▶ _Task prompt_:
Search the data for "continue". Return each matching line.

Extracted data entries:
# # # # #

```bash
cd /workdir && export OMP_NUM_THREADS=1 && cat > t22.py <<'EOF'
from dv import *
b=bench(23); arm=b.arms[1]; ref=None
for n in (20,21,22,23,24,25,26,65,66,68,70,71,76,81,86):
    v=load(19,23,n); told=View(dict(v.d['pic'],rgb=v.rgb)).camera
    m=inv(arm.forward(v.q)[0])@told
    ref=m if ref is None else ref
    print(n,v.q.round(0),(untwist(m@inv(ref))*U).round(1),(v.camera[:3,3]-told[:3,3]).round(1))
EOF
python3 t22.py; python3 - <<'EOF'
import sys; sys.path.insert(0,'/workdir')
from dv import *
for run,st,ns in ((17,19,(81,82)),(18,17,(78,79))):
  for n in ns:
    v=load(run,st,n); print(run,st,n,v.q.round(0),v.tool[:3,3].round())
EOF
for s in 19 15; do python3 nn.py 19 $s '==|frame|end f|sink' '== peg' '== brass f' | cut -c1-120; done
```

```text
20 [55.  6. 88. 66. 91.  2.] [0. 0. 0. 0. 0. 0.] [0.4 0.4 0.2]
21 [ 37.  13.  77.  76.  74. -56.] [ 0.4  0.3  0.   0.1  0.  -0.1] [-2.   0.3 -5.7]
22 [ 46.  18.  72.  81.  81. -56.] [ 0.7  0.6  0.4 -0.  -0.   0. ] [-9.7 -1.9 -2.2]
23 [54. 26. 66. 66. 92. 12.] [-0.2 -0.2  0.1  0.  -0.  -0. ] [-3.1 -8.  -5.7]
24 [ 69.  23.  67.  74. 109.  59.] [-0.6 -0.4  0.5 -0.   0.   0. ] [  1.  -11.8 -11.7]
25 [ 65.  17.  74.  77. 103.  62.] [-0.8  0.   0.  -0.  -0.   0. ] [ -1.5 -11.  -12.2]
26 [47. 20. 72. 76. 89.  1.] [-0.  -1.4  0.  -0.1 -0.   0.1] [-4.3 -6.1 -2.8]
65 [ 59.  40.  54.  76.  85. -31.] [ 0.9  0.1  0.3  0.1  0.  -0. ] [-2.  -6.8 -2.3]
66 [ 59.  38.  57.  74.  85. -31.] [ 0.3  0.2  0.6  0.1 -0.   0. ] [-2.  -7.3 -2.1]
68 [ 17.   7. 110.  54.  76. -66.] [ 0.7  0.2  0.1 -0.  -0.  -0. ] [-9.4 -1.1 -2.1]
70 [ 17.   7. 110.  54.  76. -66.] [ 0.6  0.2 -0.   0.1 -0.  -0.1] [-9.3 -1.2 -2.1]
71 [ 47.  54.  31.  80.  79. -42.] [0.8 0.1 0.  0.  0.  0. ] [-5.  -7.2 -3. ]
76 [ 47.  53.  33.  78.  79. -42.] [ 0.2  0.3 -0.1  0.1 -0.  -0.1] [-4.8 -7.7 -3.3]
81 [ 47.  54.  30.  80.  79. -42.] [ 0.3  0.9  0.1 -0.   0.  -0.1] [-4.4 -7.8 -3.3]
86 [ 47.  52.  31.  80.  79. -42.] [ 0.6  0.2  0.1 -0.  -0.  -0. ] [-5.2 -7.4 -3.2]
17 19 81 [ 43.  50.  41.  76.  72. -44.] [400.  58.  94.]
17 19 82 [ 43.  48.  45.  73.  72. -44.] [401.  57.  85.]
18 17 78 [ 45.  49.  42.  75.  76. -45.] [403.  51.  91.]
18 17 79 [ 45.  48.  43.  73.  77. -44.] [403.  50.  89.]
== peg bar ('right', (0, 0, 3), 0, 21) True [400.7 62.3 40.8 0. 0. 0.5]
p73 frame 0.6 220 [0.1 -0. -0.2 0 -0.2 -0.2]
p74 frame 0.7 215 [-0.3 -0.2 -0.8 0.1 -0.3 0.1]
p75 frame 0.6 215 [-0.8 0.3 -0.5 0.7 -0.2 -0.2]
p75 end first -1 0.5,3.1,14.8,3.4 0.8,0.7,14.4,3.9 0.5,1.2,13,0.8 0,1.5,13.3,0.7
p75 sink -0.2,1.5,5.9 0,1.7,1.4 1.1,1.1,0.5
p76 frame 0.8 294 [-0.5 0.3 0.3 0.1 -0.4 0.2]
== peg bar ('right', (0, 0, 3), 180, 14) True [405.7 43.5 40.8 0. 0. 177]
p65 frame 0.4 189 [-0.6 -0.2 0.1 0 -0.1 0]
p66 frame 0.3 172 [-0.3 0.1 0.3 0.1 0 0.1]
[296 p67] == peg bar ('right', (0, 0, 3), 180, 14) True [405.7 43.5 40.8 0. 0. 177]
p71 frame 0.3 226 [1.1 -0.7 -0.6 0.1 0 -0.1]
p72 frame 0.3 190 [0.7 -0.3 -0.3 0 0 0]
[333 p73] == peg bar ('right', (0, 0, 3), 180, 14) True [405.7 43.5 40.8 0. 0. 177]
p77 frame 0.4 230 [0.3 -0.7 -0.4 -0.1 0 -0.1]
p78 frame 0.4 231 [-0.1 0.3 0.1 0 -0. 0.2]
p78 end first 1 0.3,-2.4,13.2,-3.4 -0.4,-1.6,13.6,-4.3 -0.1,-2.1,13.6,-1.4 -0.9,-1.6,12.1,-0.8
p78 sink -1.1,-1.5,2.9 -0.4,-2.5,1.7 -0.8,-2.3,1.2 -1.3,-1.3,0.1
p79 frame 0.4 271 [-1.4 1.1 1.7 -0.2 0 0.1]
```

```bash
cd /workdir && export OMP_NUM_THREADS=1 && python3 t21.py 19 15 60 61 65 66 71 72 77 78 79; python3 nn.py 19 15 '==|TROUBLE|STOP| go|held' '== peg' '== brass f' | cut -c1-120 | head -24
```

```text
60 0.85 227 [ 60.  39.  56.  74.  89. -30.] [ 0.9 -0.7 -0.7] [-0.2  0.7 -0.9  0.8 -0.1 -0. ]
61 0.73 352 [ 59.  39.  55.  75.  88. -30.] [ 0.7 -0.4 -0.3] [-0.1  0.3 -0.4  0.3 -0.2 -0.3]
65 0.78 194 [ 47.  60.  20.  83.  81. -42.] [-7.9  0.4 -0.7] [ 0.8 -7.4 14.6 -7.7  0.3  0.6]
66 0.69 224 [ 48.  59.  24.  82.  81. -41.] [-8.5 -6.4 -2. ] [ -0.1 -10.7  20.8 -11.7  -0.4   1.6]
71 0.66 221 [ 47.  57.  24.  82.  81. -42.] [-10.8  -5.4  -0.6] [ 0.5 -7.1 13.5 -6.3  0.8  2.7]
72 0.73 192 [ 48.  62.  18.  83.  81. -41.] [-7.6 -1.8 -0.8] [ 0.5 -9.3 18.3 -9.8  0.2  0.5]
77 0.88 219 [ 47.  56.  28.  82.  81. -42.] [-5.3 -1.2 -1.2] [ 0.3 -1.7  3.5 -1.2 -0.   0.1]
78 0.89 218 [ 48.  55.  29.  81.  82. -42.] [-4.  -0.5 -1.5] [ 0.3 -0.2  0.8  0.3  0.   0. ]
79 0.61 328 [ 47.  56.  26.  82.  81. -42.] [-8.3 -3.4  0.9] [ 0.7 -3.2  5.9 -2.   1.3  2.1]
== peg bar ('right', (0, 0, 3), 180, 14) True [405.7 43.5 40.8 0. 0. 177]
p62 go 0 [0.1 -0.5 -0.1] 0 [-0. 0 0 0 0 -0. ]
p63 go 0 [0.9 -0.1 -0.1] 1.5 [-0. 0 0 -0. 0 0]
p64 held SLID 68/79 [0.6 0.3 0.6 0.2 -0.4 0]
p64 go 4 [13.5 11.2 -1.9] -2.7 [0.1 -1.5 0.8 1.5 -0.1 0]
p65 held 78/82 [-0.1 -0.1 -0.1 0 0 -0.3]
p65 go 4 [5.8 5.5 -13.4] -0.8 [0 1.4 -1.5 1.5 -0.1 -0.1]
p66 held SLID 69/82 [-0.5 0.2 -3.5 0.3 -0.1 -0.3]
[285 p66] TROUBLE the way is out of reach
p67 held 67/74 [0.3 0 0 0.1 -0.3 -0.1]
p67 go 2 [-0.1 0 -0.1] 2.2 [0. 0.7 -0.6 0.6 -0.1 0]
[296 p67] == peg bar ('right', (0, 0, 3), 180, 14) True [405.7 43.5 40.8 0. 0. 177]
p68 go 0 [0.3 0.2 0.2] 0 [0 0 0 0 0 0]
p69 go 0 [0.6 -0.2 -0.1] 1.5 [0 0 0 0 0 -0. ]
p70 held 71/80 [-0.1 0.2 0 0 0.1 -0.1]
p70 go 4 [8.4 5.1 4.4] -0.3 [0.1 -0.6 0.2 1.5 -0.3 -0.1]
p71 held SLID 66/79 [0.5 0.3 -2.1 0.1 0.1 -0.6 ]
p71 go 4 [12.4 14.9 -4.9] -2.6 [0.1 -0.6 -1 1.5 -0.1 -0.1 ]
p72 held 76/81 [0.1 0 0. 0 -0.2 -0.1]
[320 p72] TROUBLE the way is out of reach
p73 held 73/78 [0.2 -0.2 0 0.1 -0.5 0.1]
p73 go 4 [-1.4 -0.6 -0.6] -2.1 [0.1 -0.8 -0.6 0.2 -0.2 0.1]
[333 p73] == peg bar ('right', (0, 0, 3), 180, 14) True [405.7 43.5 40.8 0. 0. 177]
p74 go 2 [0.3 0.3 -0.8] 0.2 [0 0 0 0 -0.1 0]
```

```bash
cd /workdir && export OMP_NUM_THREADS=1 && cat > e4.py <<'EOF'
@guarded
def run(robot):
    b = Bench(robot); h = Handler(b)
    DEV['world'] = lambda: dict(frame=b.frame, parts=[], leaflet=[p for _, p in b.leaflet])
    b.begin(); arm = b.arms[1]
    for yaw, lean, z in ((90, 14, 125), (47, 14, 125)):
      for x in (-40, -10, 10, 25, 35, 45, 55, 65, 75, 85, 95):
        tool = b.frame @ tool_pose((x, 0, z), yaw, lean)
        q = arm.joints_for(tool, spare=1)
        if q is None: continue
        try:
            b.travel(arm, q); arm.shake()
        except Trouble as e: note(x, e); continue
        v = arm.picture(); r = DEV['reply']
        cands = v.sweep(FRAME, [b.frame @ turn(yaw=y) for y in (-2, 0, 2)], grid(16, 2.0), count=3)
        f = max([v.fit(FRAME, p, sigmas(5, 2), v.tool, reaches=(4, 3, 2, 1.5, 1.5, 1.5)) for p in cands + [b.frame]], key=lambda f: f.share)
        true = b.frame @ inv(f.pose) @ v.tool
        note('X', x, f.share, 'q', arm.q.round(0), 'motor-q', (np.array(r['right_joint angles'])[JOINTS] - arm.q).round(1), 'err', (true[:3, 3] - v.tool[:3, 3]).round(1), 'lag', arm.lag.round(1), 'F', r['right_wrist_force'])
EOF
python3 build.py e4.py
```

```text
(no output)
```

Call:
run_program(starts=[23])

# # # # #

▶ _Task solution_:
        if q is None: continue
        except Trouble as e: note(x, e); continue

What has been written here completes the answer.